Kommentar von Paul-Anton Krüger

Es ist ein wichtiges und richtiges Signal, dass Bundesaußenministerin Annalena Baerbock zu den Vereinten Nationen nach New York gereist ist, pünktlich zum Auftakt der Überprüfungskonferenz zum Atomwaffensperrvertrag - ebenso wie ihr amerikanischer Kollege Tony Blinken. Es ist ein Kerninteresse deutscher Außenpolitik und aller demokratisch verfassten Staaten, dass die internationale Ordnung, die sich nach dem Zweiten Weltkrieg herausgebildet hat, erhalten bleibt. Wenn internationales Recht keinen Wert mehr hat, gilt nur noch das Recht des Stärkeren. Für den Frieden auf der Welt wäre das verheerend.
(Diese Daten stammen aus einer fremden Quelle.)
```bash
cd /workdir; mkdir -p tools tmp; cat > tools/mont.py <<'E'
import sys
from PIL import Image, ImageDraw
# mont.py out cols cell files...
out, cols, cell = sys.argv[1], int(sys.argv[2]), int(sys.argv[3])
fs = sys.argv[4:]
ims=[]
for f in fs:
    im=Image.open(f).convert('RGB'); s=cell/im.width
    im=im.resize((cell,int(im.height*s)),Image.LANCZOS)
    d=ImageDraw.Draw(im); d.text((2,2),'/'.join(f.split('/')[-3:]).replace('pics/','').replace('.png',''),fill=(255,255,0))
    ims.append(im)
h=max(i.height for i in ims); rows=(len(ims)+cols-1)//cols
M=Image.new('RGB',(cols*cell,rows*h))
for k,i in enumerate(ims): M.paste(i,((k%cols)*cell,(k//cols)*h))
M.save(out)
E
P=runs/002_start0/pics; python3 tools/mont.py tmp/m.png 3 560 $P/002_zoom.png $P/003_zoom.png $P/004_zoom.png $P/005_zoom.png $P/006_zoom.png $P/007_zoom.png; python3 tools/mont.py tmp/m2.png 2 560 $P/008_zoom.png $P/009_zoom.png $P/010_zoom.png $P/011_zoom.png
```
Russlands Angriff auf die Ukraine ist ein Angriff auf diese Ordnung, und auch China fordert sie überall dort heraus, wo die Regeln nicht zu Pekings Vorteil sind. Der Atomwaffensperrvertrag ist eine der Säulen dieser Ordnung. Er wurde von 191 Staaten unterzeichnet und hat damit fast universelle Bindungswirkung. Unterm Strich hat er der Welt bislang gute Dienste geleistet. Zwar verfügen Indien, Pakistan und Israel, die den Vertrag nicht unterzeichnet haben, mittlerweile über Atomwaffen, und Nordkorea ist 2003 aus dem Vertrag ausgetreten. Eine Proliferationswelle, die etwa im Nahen Osten befürchtet wurde, ist aber zum Glück - und dank des Abkommens - ausgeblieben.

Angesichts des Ukraine-Kriegs scheint es ein Fehler zu sein, auf Nuklearwaffen zu verzichten

Doch der Atomwaffensperrvertrag ist bedroht. Sollte Iran nach der Waffe greifen, würde dies den Pakt ins Wanken bringen. Russlands Angriff auf die Ukraine lässt es als Fehler erscheinen, Nuklearwaffen aufzugeben und sich dem Ziel der Abrüstung zu verpflichten. Kaum jemand verkörpert den Widerspruch zwischen der idealistischen Vision einer Welt ohne Atomwaffen und der von der Realität erzwungenen Stärkung der nuklearen Abschreckung so wie Annalena Baerbock. Wenn sie sagt, dass in einem Einsatz für beide Ziele in diesen Zeiten kein Widerspruch liege, kann sie auf den Kalten Krieg verweisen. Doch damals standen sich Supermächte gegenüber, die in vielerlei Hinsicht den Status quo wahren wollten, nicht die internationale Ordnung zerstören.